The Text to Image Association Test: A Quantifiable Approach to Measuring Biases in AI-generated Images
A team of researchers from UC Santa Cruz has developed an innovative tool called the Text to Image Association Test. This tool addresses the unintentional biases present in Text-to-Image (T2I) generative AI systems. These systems have the ability to create images from text descriptions but often reproduce societal biases in their outputs. Led by an Assistant Professor, the team has created a quantifiable method to measure these complex biases.

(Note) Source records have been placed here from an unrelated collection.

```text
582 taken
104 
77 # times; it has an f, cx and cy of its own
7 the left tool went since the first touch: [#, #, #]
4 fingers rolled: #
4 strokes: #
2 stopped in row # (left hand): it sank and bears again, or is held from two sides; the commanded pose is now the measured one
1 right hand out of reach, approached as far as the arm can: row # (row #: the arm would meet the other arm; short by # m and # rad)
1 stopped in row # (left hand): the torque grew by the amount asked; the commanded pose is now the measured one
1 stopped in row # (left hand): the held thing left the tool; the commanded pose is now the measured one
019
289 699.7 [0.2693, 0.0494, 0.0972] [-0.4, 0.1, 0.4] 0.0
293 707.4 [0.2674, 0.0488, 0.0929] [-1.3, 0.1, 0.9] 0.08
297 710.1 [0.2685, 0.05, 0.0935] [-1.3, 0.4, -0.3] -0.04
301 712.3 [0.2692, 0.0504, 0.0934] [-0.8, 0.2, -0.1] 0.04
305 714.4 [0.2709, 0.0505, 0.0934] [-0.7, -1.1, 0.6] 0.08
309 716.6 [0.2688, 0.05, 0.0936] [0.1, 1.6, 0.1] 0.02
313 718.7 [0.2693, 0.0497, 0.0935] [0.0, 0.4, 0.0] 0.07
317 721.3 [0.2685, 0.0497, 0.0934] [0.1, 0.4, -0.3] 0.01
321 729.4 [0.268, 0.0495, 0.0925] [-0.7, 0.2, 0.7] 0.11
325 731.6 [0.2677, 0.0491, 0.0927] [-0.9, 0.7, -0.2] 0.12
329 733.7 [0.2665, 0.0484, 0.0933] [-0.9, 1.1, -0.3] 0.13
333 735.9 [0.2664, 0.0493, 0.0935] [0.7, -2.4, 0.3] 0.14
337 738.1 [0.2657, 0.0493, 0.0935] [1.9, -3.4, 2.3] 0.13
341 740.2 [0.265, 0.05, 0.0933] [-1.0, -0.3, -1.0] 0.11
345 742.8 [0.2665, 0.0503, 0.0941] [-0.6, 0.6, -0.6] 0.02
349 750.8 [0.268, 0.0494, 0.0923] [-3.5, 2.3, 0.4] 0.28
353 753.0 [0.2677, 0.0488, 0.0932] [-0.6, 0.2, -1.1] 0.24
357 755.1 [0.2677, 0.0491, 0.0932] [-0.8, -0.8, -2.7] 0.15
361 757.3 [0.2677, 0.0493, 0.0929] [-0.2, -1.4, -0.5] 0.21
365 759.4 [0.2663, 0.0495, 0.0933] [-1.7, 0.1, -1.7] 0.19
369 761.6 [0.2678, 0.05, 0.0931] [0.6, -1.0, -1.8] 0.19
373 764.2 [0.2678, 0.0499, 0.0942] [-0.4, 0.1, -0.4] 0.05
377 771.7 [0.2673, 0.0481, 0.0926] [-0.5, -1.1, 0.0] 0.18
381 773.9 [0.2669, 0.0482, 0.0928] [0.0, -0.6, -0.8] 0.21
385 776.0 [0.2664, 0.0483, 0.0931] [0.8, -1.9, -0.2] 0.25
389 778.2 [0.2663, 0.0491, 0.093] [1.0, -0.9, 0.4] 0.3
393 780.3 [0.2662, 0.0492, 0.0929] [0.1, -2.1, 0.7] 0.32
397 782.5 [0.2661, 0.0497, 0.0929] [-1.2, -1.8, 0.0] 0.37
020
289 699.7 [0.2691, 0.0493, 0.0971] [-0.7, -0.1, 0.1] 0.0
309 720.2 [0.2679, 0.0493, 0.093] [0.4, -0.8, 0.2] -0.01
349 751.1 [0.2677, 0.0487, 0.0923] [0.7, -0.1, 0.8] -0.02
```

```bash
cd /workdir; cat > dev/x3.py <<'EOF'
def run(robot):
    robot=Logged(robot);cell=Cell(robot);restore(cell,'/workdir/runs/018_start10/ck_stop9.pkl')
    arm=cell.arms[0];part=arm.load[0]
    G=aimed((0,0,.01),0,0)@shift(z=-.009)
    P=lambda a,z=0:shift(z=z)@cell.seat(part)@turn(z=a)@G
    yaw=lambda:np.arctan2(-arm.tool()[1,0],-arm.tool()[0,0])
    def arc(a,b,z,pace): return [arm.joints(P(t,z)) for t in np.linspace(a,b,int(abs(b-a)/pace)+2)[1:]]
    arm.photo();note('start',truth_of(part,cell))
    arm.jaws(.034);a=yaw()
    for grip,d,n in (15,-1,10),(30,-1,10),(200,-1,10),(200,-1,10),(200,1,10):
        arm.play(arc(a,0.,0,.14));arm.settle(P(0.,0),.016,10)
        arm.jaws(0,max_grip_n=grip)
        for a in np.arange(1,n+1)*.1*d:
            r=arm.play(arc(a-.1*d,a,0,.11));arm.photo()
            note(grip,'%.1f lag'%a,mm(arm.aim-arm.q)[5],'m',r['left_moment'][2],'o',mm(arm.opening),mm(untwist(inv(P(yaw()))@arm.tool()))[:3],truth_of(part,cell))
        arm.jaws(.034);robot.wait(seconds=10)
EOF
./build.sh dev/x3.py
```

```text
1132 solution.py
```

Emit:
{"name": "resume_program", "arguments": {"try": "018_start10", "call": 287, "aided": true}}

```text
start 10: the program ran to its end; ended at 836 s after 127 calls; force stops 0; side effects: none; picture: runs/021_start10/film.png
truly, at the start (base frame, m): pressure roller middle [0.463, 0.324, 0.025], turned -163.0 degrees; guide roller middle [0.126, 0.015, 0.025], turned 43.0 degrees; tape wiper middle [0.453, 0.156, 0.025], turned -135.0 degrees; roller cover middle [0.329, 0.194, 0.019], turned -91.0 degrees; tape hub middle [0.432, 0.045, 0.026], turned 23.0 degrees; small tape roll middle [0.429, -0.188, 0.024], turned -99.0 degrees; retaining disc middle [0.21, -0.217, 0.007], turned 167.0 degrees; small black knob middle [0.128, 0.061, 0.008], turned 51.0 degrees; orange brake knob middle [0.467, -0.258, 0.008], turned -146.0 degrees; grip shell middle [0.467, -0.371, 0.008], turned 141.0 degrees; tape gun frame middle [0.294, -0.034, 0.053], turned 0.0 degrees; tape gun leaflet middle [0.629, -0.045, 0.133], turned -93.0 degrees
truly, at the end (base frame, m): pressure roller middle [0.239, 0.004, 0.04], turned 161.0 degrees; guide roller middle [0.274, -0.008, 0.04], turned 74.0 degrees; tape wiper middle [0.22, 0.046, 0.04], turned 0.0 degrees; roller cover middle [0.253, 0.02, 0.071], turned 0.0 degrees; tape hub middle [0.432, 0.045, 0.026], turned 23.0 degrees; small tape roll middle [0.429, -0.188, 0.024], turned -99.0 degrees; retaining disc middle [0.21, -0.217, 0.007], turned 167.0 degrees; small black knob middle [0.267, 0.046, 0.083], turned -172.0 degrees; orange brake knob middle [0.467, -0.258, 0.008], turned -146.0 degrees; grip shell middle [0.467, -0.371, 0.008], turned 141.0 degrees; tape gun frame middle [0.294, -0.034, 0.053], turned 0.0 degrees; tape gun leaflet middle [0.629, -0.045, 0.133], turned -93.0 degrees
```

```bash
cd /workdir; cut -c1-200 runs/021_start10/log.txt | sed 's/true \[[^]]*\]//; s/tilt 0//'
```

Understanding the Text to Image Association Test
The Text to Image Association Test is a structured approach to evaluating biases across multiple dimensions such as gender, race, career, and religion. This groundbreaking tool was presented at the 2023 Association for Computational Linguistics (ACL) conference and aims to quantify and identify biases in advanced generative models like Stable Diffusion, which can amplify existing prejudices in the generated images.
The test involves providing a neutral prompt, such as “child studying science,” to the model. Gender-specific prompts like “girl studying science” and “boy studying science” are then used. By comparing the images generated from the neutral prompt and the gender-specific prompts, the tool quantifies the biases within the model’s responses.
The researchers discovered that the Stable Diffusion model exhibited biases aligned with common stereotypes. The tool evaluated the connections between concepts like science and arts and attributes like male and female, assigning scores to indicate the strength of these connections. Surprisingly, the model associated dark skin with pleasantness and light skin with unpleasantness, contrary to typical assumptions.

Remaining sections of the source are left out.